ROCHESTER - A three-alarm fire on Friday displaced a dozen residents from a Lafayette Street apartment house that was left uninhabitable.

A "cooking fire" called in around 11:40 a.m. started in the first floor kitchen at 61 Lafayette Street, according to Rochester Fire Chief Mark Klose, who said due to the construction of the building it spread quickly onto the second floor and into the attic.

Within minutes a mammoth response from nine local communities featuring a complement of 64 personnel and 19 apparatus was on hand, he said.

An exhausted firefighter rests after emerging from battling a smoky blaze inside a Lafayette Street apartment house on Friday.

Rochester Police sealed off all entry points onto Lafayette Street to clear the way for incoming ladder trucks, ambulances and other fire vehicles.

No firefighters or civilians were injured in the fire, Klose reported, adding that a dog and two cats had been rescued.

When firefighters arrived heavy fire conditions including flame and smoke were billowing from the building, but within a short time only plumes of smoke could be seen.

Firefighters aggressively attacked the blaze on all three floors, donning air tanks to navigate the thick smoke that poured forth.
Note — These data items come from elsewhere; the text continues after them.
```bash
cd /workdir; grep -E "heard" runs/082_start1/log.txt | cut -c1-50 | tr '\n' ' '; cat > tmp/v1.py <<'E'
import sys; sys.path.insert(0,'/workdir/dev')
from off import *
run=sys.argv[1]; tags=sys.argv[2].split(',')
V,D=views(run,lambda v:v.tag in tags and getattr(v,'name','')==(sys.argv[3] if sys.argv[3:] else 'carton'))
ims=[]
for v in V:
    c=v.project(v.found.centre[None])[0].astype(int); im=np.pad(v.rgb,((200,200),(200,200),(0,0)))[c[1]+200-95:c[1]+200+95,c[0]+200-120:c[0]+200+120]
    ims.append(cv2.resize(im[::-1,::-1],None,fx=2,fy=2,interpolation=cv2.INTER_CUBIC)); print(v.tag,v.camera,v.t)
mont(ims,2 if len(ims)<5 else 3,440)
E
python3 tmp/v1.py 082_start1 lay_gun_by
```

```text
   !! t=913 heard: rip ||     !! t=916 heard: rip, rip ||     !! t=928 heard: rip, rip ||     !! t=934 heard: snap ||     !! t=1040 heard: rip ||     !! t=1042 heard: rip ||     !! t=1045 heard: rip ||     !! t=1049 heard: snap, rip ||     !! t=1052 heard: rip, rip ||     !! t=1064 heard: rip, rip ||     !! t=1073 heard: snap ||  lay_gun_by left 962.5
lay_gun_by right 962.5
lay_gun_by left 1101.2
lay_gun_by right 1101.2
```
Klose said the blaze fully demolished the first floor apartment and did damage to the other parts of the house as well. He said the structure was uninhabitable, but couldn't speculate on whether it could be rehabilitated.

Ladder trucks from Dover, left, and Rochester set up to assist in fighting second- and third-floor fires at a Lafayette Street apartment house on Friday.

He also credited Eversource and JCR Electrical crews who were nearby when the fire first erupted and helped to get folks out of harm's way.

The family who lived in the apartment where the fire began huddled in blankets on a nearby stoop as firefighters battled the blaze. Jay Guillermo, a family member who lives down the street, said everyone was OK.

Jessica Danforth, who lives on the second floor, said she wasn't at home at the time of the blaze, but her husband was.

"He called me and said, 'The house is on fire,'" Danforth said. She said they'd been living their for a year and a half and she was "devastated."

She said she didn't know where she'd be staying Friday night, adding they had relatives in the state, but they were a ways away.

Ann Britton, who lives next door, said her apartment house was never evacuated. She said she first learned of the blaze when someone came out of 61 Lafayette St and yelled fire. She said she was told it was a grease fire.

Klose said fire crews vacated the scene around 3:35 p.m.